JN: There is a contradictory element in my work; paradoxical and even fictional — as strange as that sounds — since an object is a concrete thing. But to actually turn that idea upside down and to wonder how something is “actually there” is of interest to me. The same applies to the material. In these works, you often do not know what material the parts are made of. And, yet, another component joined to one of these parts will be absolutely obvious as to its material and its making. I think of processes and materials as metaphors — fraught with meaning and association — and by placing disparate ones together, I hope to achieve a resonance not unlike the ringing of a tuning fork that will create a third-thing, an invented, unknown and un-nameable consequence of that conjoining.

SB: Let us speak about the concept of intimacy in relation to your work — the notion that one has to get incredibly close to engage with them. Intimacy can lead to the thorough knowledge of something or someone, but it also requires self-reflection. In the case of your work, it seems both viewer and object are significant parts of the same discovery.

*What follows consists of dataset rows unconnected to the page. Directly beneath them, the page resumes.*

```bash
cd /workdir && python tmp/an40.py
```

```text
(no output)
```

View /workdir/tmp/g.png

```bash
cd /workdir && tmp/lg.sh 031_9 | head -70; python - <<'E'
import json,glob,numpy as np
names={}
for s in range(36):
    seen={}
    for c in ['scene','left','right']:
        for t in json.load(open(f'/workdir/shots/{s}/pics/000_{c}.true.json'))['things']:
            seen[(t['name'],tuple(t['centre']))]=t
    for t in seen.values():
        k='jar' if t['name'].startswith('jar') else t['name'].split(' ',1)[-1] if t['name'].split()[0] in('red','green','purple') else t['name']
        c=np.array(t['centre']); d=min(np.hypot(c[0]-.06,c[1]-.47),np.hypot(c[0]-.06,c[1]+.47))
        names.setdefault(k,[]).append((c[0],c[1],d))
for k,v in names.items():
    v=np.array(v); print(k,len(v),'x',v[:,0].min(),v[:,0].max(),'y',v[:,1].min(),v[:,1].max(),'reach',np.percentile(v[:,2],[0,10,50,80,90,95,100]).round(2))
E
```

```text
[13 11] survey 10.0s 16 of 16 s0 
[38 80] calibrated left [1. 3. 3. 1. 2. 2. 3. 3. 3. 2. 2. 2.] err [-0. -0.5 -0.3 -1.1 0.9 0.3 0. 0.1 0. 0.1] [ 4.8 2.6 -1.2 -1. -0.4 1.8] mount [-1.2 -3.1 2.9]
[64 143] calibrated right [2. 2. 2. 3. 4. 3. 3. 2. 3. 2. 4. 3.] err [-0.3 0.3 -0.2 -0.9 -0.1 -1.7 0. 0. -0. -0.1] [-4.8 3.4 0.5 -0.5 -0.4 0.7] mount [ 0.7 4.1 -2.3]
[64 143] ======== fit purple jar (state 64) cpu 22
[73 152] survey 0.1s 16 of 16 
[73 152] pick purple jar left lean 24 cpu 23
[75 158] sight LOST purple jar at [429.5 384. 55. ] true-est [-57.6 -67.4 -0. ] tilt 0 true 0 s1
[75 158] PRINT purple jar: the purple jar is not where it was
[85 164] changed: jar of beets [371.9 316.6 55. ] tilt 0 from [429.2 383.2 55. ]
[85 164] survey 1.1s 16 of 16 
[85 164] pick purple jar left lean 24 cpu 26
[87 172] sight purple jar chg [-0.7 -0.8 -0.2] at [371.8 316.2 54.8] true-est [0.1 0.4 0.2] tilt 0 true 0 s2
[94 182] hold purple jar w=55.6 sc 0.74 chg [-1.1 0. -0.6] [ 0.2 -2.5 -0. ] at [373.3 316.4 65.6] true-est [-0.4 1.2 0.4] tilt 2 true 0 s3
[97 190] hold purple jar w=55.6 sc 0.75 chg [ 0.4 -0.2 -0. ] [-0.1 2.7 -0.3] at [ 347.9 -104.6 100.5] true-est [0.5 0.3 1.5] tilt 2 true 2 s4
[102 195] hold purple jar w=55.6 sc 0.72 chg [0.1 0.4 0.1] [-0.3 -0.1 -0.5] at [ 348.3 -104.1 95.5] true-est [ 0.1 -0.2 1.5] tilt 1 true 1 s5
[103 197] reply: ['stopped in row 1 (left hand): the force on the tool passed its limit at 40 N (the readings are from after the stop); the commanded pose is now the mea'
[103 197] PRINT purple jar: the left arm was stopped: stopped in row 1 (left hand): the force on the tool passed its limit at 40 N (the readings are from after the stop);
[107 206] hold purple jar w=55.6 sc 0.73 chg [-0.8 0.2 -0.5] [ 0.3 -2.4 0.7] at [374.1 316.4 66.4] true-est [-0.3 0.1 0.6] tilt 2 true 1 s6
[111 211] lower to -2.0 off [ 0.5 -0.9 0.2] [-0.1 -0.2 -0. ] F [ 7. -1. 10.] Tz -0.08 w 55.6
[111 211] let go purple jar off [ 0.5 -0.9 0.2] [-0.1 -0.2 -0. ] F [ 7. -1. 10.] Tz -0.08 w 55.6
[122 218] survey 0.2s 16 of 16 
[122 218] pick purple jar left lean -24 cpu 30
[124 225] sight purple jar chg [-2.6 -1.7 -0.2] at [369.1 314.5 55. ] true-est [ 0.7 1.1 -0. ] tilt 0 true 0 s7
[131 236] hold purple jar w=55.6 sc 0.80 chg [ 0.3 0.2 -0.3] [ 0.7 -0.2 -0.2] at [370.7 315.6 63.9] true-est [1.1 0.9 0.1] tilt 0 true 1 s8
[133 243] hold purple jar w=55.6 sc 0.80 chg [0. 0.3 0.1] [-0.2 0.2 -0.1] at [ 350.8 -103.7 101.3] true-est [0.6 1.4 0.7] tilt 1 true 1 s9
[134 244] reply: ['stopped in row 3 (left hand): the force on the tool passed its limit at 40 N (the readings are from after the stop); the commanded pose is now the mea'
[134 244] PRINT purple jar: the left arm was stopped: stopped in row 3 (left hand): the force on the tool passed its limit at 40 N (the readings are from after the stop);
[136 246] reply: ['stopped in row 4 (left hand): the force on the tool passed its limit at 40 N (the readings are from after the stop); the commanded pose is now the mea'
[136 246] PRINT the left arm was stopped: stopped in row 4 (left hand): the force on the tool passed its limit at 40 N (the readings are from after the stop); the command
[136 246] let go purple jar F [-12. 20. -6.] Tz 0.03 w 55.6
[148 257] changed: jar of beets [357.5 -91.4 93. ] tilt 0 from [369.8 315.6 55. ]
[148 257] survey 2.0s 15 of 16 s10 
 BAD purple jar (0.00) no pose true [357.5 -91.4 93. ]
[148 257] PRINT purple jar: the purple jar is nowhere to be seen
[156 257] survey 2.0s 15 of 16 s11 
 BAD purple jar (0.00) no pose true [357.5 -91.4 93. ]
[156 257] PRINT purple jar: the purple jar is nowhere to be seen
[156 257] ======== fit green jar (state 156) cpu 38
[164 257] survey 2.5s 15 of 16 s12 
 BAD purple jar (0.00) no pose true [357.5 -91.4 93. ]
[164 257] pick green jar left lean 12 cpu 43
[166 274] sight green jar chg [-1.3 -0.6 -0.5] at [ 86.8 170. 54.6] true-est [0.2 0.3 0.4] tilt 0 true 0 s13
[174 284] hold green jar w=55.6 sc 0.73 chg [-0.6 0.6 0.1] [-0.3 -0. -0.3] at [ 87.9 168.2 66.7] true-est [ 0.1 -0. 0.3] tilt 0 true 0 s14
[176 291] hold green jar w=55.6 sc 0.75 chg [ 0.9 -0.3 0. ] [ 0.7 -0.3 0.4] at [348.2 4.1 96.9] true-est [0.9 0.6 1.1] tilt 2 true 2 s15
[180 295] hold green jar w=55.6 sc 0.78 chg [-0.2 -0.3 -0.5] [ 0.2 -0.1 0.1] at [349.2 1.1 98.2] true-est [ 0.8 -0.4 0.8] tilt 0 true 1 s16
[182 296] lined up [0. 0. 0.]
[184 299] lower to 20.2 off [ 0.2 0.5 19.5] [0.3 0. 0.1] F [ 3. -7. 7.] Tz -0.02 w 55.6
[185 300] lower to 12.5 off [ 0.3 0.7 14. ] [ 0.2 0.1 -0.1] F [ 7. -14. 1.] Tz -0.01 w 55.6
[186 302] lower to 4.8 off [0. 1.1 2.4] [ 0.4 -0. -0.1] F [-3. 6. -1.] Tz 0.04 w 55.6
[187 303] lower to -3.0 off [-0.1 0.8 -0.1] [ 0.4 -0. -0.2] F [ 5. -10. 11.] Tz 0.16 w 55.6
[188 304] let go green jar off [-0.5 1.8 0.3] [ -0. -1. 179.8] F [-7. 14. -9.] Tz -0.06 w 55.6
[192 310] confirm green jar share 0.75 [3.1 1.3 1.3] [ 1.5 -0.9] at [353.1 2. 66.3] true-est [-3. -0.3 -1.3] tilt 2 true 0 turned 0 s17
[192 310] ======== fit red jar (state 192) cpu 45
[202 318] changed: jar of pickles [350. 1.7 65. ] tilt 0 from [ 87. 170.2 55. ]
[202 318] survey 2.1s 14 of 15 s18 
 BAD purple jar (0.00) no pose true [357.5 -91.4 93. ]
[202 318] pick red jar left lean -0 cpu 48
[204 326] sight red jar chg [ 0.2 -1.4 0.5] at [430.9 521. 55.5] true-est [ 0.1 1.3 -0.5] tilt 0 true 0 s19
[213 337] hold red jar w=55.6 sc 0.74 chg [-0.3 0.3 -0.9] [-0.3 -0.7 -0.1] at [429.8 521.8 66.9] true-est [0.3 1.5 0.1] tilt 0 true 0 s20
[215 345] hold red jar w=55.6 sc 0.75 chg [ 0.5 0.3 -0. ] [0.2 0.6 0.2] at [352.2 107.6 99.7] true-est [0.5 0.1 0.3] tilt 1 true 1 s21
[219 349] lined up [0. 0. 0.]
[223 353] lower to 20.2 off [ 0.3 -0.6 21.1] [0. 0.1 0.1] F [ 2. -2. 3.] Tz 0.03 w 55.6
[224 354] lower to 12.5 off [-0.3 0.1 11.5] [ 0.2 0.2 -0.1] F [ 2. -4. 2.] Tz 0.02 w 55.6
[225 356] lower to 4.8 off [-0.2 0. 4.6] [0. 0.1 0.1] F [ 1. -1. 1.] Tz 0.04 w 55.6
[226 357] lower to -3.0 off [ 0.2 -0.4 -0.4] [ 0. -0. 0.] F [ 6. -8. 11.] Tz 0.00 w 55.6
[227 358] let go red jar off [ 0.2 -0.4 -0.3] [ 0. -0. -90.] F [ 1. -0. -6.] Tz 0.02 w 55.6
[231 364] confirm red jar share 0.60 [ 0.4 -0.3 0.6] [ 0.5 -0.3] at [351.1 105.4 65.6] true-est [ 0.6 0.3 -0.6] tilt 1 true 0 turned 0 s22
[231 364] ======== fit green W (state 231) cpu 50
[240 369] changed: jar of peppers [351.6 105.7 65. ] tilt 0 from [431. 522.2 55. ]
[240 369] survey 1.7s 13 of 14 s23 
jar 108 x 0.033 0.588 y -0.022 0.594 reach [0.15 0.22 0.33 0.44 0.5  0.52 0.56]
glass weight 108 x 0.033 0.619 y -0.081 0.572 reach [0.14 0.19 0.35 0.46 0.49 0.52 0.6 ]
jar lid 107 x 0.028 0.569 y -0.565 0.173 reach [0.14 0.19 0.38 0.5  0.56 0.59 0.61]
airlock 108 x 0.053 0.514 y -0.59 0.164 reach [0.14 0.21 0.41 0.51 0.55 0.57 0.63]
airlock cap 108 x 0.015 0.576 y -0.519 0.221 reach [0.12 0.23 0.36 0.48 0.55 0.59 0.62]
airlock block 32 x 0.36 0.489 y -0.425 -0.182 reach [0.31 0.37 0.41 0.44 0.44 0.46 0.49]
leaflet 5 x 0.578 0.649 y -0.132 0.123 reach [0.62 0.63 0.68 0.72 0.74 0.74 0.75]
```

JN: Yes, that’s what intimacy is; a discovery made together, because you are giving up something in exchange for something you gain. I could compare it to two dogs approaching one another, you don’t know if you will be bitten or licked. There is danger, anxiety, humor and joy all wrapped together. If your position is nose to nose, there is no peripheral vision. You are too close. In addition, your way of looking becomes very feeling-full and, I hope, emotional — not in a literal “this story made me cry” way, but in a way that only intimacy can bear. That is the quality that interests me. Basically, I want the viewer to think, “What is this thing and what am I doing here asking the question, ‘what is this thing’? If one can extend that thought then one might ask, ‘what am I doing here’? And then, when one encounters things out in the world that are unfamiliar there might be a funny little echo, a memory of the encounter with this sculpture to help you unlock and unblock other things unknown. The sculptures then, at best, become instruments of consciousness-raising.